In a prior post, I wrote about a criminal trade secrets theft case in which spoliation in related civil litigation was charged as obstruction of justice. I noted that “[t]he prospect of criminal charges for spoliation in civil litigation raises the stakes for civil litigants, particularly where a parallel criminal investigation is a possibility . . . .” Last week, this scenario arose again, as it was announced that Halliburton will plead guilty to a criminal offense based on ESI spoliation that appears to have first arisen in the massive civil litigation over the Deepwater Horizon disaster.
According to the Information and Plea Agreement, following the Deepwater Horizon oil spill, Halliburton employees used a proprietary 3D modeling program to examine aspects of the drilling equipment on two occasions. On both occasions, the employees were told to delete the resulting data and reluctantly did so. Halliburton was a contractor to BP, and these events seem to have been uncovered by BP in the ensuing civil litigation when it became apparent from Halliburton emails that the 3D modeling data once existed but had not been produced. Resolution of this spoliation issue in the civil litigation is still pending. In the meantime, however, the spoliation became the basis for a criminal charge against Halliburton in the parallel criminal investigation by the Department of Justice.

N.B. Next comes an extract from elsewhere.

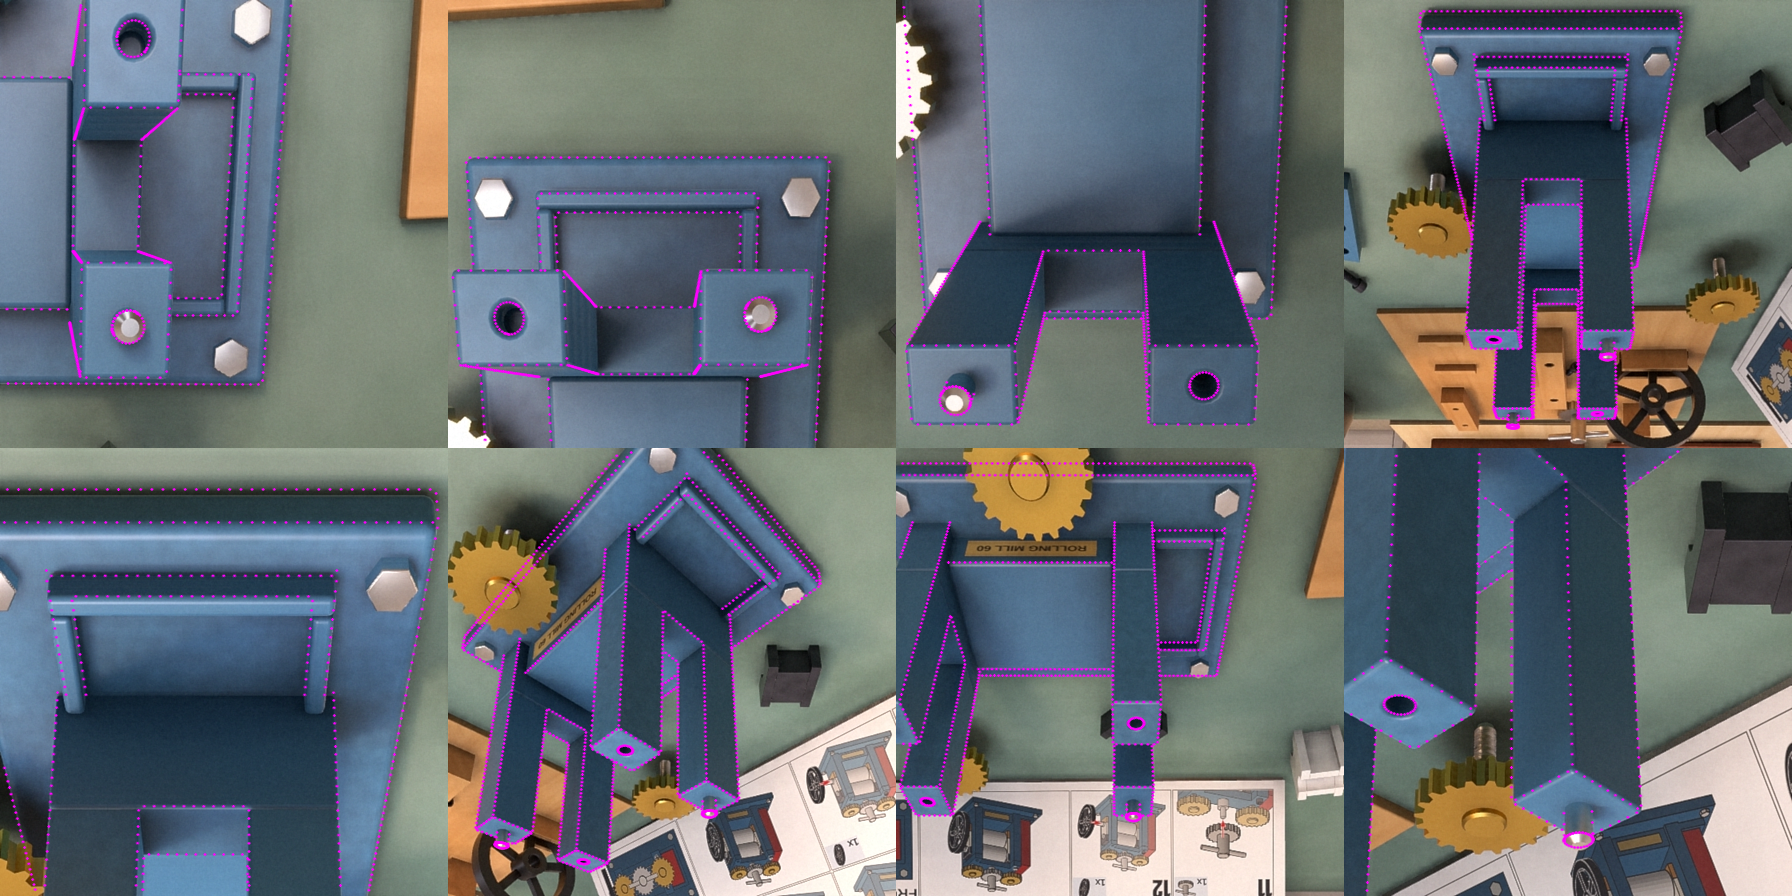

In an interesting twist, however, Halliburton will not be pleading guilty to obstruction of justice, which is a felony under federal law. Instead, Halliburton will plead guilty to a misdemeanor violation of the Computer Fraud and Abuse Act (“CFAA”). That seems an odd choice, because the core of prohibited conduct under the CFAA is “unauthorized access” of someone else’s computer. But because there is no such thing as a federal obstruction-of-justice misdemeanor and the parties presumably agreed that a felony charge was not merited, the government and Halliburton apparently had to get creative. The result was a criminal charge based on a subsection of the CFAA that prohibits “knowing transmission of a program, information, code, or command, and as a result of such conduct, intentionally caus[ing] damage without authorization, to a protected computer.” In other words, a statute aimed at malicious hackers was applied to the intentional deletion of the 3D modeling results by Halliburton employees. It is unclear how deleting data on one’s own computer constitutes “damage without authorization,” but the apparent hook is that authorization was lacking because the employees were under instructions to preserve materials related to the Deepwater Horizon disaster.
It is worth noting that this is part of a much larger picture, as the plea agreement absolves Halliburton of any further criminal liability in conjunction with the Deepwater Horizon disaster. And while the fine imposed for the deletion of evidence is relatively modest – the maximum CFAA fine of $200,000 – the plea agreement acknowledges that Halliburton is also making a voluntary donation of $55 million to the National Fish and Wildlife Foundation. One can’t help but wonder how that figure was determined, and whether it would have been lower absent Halliburton’s spoliation problem.